Lilly decidiu aparecer para almoçar. Queria ter inventando uma desculpa qualquer, mas preciso de algum contato humano e a minha irmã é a única pessoa que sei que nunca me irá apunhalar.

— Secalhar não durmo há dias.

— Tens falado com a Tess?

Fito-a. — Por que acho que já sabes a resposta a essa pergunta?

Lilly dá de ombros. — Quero ouvir o teu lado.

— Não temos falado. Pronto, agora já sabes o meu lado.

— Não sejas teimoso, Mikael.

Bufo um riso. — Estou a ser teimoso?

— Estás. Aliás, estão os dois. O que aconteceu para que pareça que não querem ver o outro à frente?

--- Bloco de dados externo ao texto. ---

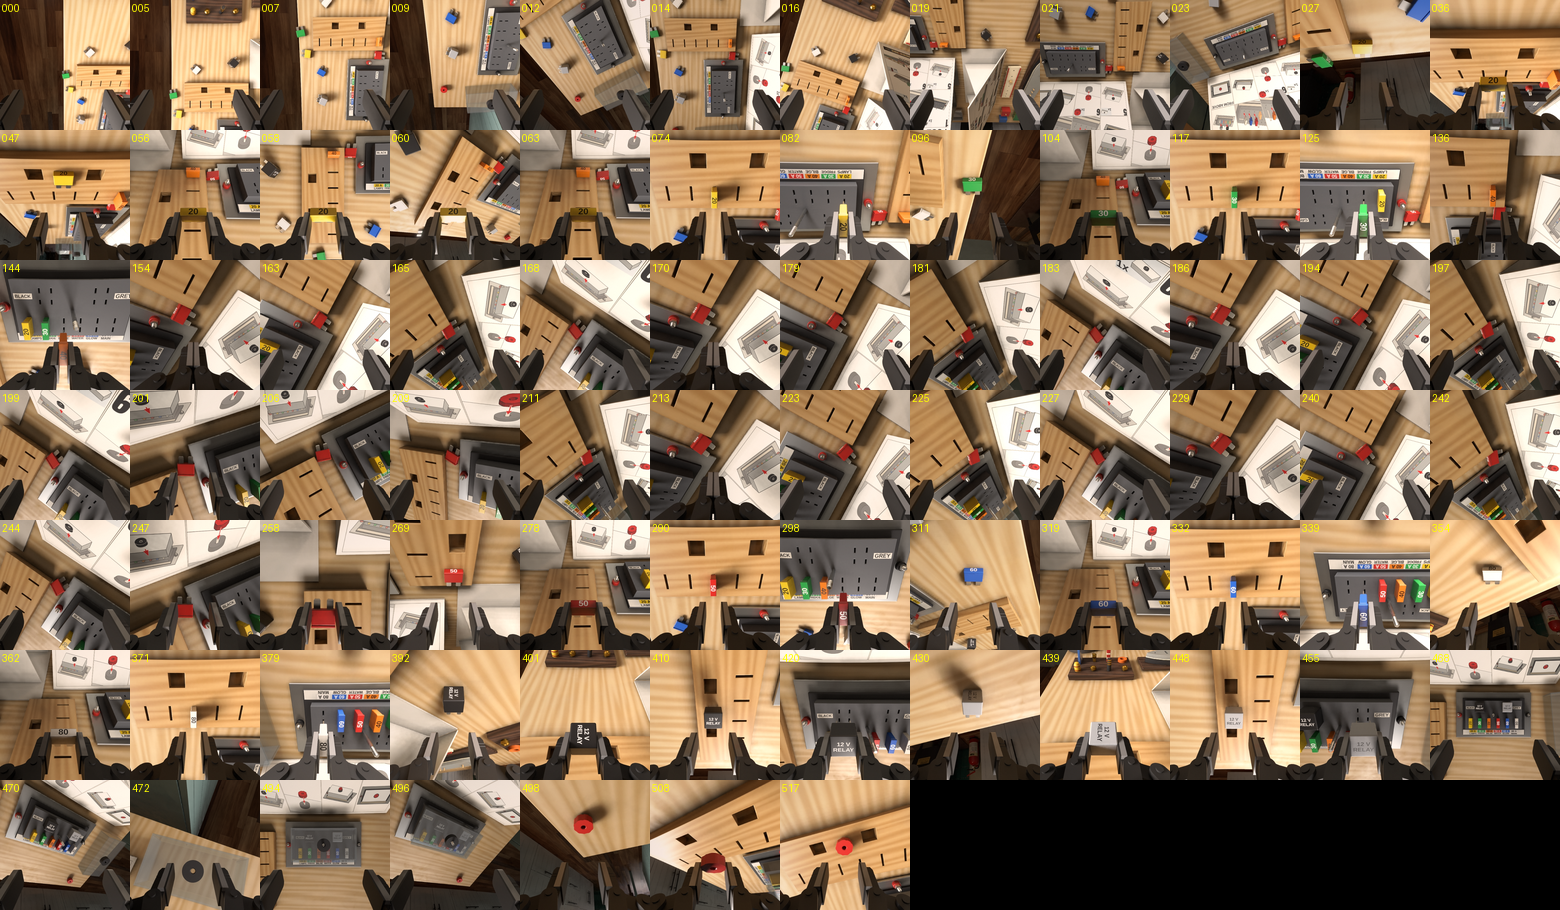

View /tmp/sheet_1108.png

Enrugo a testa. Lilly não sabe?

Quando voltei para o apartamento, no dia seguinte, Lilly apareceu. Era impossível esconder-lhe o que aconteceu. A minha cara contava quase toda a história, ela só precisava de alguns pormenores. Foram esses pormenores que lhe contei. Não quis envolver Tess. Tinha sido egoísta ao ter-me refugiado nela e sabia que a tinha magoado de alguma forma. Não me atrevi a tocar no nome dela ou a passar perto da loja ou da sua casa durante toda esta semana.

— Não aconteceu nada. Não sei do que estás a falar.

— Tu falas da Tess como se tivesse sido ela na cama com Andrew. — As suas palavras causam-me repulsa. Pensar em Tess na cama com Andrew revolta-me ainda mais do que ter apanhado Victoria nessa situação. — Vês?!

— Vejo o quê, Lilly? — Pergunto sem paciência.

— Essa cara de murro no estômago que acabaste de fazer. Nem consegues imaginar essa situação. Estás apaixonado por ela.

— Não sabes o que dizes.

Lilly revira os olhos. — Está estampado na tua cara, maninho. É bom que resolvas esse conflito dentro de ti porque estás a isolar-te de todas as pessoas que conheces.

— Que exagero. Tenho estado contigo e com o Kyle.

— Com a tua irmã e o teu cunhado.

— Se bem me lembro, foste tu quem disse que a minha vida era trabalho. Pelo que vejo nada alterou.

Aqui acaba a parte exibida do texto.